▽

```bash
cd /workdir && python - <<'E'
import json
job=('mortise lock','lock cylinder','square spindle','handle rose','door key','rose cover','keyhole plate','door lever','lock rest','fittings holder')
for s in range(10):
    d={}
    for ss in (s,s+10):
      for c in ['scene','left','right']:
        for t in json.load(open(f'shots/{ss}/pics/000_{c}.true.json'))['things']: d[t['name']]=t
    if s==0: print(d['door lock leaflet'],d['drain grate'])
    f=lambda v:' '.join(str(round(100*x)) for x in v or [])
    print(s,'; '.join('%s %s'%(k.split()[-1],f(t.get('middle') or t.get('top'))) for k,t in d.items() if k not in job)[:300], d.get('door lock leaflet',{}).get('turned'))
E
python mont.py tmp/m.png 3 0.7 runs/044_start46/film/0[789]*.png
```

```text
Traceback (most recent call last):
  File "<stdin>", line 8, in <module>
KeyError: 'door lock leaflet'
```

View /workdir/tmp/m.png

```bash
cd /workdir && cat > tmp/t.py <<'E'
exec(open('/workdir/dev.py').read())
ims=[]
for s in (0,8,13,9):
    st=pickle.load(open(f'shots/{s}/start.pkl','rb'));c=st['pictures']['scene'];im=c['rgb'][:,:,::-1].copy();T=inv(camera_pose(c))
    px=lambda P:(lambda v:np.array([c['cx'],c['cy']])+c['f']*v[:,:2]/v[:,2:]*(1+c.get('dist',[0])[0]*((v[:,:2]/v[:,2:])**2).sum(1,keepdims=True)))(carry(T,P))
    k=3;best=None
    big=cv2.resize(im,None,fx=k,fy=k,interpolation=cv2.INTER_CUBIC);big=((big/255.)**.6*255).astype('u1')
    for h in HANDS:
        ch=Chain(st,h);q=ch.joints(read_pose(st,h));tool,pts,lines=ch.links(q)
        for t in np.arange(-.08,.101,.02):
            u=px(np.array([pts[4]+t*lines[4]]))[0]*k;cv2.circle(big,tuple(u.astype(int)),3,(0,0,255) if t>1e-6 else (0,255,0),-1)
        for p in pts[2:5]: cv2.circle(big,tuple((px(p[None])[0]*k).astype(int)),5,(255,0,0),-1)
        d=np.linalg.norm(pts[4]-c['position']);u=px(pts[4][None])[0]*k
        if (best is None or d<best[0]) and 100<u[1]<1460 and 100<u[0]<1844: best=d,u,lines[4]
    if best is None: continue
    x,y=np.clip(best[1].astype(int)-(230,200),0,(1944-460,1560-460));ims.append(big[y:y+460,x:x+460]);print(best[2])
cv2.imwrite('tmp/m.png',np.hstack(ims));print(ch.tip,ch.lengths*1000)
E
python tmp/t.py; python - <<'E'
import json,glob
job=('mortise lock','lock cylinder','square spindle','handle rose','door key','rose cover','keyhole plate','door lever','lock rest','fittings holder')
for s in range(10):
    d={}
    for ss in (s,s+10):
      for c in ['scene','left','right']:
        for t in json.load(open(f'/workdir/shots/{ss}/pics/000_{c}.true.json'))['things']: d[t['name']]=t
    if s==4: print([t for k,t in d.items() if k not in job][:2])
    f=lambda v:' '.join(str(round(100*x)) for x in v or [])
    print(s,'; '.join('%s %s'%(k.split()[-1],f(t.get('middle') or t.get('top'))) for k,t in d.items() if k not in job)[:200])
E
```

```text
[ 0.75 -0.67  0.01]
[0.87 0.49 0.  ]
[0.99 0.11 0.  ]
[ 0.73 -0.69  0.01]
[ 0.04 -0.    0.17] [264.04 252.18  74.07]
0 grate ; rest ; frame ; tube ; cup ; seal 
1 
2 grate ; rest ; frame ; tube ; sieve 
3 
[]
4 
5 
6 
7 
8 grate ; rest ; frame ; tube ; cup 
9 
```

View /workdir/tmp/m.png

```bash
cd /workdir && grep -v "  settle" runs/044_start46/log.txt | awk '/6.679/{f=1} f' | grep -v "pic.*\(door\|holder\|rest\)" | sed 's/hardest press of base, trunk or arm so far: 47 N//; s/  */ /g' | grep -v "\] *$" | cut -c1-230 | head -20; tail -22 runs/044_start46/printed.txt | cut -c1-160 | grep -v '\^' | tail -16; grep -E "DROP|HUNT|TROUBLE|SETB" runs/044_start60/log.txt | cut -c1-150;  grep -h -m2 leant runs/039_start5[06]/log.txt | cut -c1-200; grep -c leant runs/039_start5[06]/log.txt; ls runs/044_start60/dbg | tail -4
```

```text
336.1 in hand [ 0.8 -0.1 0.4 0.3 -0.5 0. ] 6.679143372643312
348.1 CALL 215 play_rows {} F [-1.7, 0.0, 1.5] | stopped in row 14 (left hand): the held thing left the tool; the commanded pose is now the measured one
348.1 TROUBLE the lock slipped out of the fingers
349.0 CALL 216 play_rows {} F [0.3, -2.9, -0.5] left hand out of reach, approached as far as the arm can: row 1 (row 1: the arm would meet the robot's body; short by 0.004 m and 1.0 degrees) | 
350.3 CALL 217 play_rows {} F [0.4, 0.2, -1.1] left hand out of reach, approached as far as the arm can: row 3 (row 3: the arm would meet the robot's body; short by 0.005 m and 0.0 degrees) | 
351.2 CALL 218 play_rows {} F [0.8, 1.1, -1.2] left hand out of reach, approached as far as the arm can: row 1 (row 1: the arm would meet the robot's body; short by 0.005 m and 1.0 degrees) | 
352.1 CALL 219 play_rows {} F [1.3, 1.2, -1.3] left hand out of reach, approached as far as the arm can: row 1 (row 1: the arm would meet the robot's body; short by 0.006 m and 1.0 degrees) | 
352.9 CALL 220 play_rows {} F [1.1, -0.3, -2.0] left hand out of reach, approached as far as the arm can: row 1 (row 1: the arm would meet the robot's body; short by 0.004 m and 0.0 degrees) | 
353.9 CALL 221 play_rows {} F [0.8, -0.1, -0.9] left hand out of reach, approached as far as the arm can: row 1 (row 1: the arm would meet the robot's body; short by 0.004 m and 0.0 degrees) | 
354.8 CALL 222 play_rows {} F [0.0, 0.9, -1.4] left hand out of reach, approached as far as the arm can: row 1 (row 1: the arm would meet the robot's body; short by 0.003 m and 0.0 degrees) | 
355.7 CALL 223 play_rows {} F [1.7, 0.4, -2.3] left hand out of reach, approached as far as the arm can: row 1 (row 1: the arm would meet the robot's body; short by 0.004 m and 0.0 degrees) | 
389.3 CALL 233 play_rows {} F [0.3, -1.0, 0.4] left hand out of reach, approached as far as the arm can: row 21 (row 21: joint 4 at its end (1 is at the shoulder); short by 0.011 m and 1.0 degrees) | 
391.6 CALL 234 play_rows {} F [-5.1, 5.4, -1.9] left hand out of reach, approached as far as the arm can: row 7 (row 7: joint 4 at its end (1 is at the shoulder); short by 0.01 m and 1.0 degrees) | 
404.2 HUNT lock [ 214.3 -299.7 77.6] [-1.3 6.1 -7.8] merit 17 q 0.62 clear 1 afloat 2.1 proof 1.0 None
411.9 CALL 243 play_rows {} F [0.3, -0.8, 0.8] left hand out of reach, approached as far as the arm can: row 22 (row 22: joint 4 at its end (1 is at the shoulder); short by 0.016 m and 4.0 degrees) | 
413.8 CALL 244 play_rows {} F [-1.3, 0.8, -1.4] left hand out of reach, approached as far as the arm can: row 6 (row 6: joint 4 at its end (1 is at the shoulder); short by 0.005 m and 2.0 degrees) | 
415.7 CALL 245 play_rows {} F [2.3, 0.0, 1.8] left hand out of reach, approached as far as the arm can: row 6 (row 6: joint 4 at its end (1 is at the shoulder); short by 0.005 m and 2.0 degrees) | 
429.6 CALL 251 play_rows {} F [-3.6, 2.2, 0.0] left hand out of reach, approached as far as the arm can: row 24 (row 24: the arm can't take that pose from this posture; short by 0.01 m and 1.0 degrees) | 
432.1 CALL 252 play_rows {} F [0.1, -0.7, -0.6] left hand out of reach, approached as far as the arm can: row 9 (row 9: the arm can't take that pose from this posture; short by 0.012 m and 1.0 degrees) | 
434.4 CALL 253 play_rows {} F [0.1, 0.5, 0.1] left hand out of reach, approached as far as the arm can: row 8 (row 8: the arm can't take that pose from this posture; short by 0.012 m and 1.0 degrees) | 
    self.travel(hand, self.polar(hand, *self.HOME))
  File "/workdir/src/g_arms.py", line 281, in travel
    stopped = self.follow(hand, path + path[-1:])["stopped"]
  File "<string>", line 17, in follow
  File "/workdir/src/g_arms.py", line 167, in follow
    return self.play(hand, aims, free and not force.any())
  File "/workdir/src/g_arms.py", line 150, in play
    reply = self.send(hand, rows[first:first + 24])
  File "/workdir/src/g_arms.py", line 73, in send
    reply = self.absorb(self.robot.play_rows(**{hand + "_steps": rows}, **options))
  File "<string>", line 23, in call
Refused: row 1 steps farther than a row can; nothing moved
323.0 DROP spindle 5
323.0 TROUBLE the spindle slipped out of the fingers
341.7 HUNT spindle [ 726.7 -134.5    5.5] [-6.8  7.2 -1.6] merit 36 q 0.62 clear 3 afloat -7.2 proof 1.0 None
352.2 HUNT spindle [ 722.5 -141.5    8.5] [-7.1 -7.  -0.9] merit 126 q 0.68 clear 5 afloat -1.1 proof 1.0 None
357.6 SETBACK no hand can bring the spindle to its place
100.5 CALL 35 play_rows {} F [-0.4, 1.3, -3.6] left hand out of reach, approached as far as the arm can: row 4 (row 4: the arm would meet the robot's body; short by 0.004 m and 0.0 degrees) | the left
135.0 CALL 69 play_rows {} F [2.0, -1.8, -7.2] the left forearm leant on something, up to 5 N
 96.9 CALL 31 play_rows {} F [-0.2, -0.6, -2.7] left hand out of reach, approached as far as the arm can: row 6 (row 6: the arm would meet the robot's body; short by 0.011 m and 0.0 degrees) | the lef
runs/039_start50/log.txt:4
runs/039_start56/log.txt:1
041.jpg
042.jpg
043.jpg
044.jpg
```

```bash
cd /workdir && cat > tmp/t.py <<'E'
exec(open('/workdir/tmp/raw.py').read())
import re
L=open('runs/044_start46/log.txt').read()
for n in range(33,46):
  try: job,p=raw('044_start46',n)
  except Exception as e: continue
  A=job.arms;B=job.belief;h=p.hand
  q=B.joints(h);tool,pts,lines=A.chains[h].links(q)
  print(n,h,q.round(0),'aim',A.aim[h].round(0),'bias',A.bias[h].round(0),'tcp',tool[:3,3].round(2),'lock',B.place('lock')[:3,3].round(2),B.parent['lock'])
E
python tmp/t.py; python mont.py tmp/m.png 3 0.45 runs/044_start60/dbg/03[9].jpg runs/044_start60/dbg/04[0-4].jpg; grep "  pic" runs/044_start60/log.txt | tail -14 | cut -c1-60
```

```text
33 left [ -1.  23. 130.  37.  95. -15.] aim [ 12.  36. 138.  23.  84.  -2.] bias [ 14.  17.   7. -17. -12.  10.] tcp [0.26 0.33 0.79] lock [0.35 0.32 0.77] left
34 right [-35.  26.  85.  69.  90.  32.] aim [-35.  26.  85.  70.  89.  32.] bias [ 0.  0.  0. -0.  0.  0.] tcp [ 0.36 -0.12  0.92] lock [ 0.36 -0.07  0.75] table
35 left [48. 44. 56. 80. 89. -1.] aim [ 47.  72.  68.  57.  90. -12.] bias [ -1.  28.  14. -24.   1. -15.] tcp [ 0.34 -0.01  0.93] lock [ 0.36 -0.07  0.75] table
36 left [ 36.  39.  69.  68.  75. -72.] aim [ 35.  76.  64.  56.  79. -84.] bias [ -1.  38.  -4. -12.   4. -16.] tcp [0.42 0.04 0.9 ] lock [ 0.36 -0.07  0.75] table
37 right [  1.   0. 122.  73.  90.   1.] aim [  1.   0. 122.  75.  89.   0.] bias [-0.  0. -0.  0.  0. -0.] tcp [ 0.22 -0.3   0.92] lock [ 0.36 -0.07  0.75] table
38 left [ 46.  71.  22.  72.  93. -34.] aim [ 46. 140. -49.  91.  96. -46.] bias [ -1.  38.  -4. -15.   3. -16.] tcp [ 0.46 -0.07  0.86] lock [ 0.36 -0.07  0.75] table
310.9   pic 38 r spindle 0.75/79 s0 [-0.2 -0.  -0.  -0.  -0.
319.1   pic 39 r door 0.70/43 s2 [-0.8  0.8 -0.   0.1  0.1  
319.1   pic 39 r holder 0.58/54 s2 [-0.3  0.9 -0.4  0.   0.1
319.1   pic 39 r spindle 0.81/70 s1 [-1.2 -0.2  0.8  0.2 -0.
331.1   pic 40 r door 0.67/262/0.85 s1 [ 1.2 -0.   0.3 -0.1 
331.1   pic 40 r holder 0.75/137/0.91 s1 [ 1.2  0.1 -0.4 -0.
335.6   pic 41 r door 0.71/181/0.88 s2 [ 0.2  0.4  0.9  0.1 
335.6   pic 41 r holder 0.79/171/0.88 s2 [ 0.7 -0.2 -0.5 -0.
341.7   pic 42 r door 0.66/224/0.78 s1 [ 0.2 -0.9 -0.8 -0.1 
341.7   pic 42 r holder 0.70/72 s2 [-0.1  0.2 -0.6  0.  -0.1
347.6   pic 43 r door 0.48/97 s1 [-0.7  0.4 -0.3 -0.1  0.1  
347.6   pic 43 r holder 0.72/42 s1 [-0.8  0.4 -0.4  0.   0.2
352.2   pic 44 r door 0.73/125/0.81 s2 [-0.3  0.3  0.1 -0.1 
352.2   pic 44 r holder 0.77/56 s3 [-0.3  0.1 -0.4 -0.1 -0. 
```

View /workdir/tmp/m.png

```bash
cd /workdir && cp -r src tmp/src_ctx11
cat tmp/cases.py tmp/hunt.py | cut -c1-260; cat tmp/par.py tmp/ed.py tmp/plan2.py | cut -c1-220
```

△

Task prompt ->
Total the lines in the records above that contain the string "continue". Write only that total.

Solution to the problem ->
2